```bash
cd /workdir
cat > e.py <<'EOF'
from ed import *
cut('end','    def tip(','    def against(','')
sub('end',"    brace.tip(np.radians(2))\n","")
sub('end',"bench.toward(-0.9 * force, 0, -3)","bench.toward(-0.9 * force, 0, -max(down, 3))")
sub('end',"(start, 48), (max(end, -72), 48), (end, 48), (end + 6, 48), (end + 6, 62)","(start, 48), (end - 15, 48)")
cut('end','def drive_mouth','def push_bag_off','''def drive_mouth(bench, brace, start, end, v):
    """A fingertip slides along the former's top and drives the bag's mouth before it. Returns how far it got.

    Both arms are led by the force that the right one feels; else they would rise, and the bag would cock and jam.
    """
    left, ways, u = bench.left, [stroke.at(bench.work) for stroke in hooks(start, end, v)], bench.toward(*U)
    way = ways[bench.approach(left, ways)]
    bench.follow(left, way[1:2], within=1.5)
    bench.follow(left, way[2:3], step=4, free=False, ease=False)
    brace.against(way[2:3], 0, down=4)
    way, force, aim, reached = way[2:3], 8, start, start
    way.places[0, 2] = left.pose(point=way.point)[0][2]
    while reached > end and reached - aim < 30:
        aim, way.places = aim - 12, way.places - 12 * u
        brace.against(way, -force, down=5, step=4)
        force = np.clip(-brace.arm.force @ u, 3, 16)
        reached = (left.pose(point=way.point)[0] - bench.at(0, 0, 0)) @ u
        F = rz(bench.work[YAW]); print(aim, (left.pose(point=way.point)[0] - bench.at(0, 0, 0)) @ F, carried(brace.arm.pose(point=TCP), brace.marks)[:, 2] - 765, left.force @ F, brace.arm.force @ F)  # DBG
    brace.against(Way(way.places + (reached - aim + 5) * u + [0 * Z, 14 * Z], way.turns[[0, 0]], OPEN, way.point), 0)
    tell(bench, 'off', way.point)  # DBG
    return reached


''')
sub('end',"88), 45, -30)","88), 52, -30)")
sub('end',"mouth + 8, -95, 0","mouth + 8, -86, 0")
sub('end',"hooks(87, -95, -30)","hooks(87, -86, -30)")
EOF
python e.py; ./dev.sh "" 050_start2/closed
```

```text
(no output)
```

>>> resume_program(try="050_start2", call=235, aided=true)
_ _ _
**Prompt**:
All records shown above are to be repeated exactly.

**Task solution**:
```bash
cd /workdir
cat > e.py <<'EOF'
from ed import *
cut('end','    def tip(','    def against(','')
sub('end',"    brace.tip(np.radians(2))\n","")
sub('end',"bench.toward(-0.9 * force, 0, -3)","bench.toward(-0.9 * force, 0, -max(down, 3))")
sub('end',"(start, 48), (max(end, -72), 48), (end, 48), (end + 6, 48), (end + 6, 62)","(start, 48), (end - 15, 48)")
cut('end','def drive_mouth','def push_bag_off','''def drive_mouth(bench, brace, start, end, v):
    """A fingertip slides along the former's top and drives the bag's mouth before it. Returns how far it got.

    Both arms are led by the force that the right one feels; else they would rise, and the bag would cock and jam.
    """
    left, ways, u = bench.left, [stroke.at(bench.work) for stroke in hooks(start, end, v)], bench.toward(*U)
    way = ways[bench.approach(left, ways)]
    bench.follow(left, way[1:2], within=1.5)
    bench.follow(left, way[2:3], step=4, free=False, ease=False)
    brace.against(way[2:3], 0, down=4)
    way, force, aim, reached = way[2:3], 8, start, start
    way.places[0, 2] = left.pose(point=way.point)[0][2]
    while reached > end and reached - aim < 30:
        aim, way.places = aim - 12, way.places - 12 * u
        brace.against(way, -force, down=5, step=4)
        force = np.clip(-brace.arm.force @ u, 3, 16)
        reached = (left.pose(point=way.point)[0] - bench.at(0, 0, 0)) @ u
        F = rz(bench.work[YAW]); print(aim, (left.pose(point=way.point)[0] - bench.at(0, 0, 0)) @ F, carried(brace.arm.pose(point=TCP), brace.marks)[:, 2] - 765, left.force @ F, brace.arm.force @ F)  # DBG
    brace.against(Way(way.places + (reached - aim + 5) * u + [0 * Z, 14 * Z], way.turns[[0, 0]], OPEN, way.point), 0)
    tell(bench, 'off', way.point)  # DBG
    return reached


''')
sub('end',"88), 45, -30)","88), 52, -30)")
sub('end',"mouth + 8, -95, 0","mouth + 8, -86, 0")
sub('end',"hooks(87, -95, -30)","hooks(87, -86, -30)")
EOF
python e.py; ./dev.sh "" 050_start2/closed
```

```text
(no output)
```

>>> resume_program(try="050_start2", call=235, aided=true)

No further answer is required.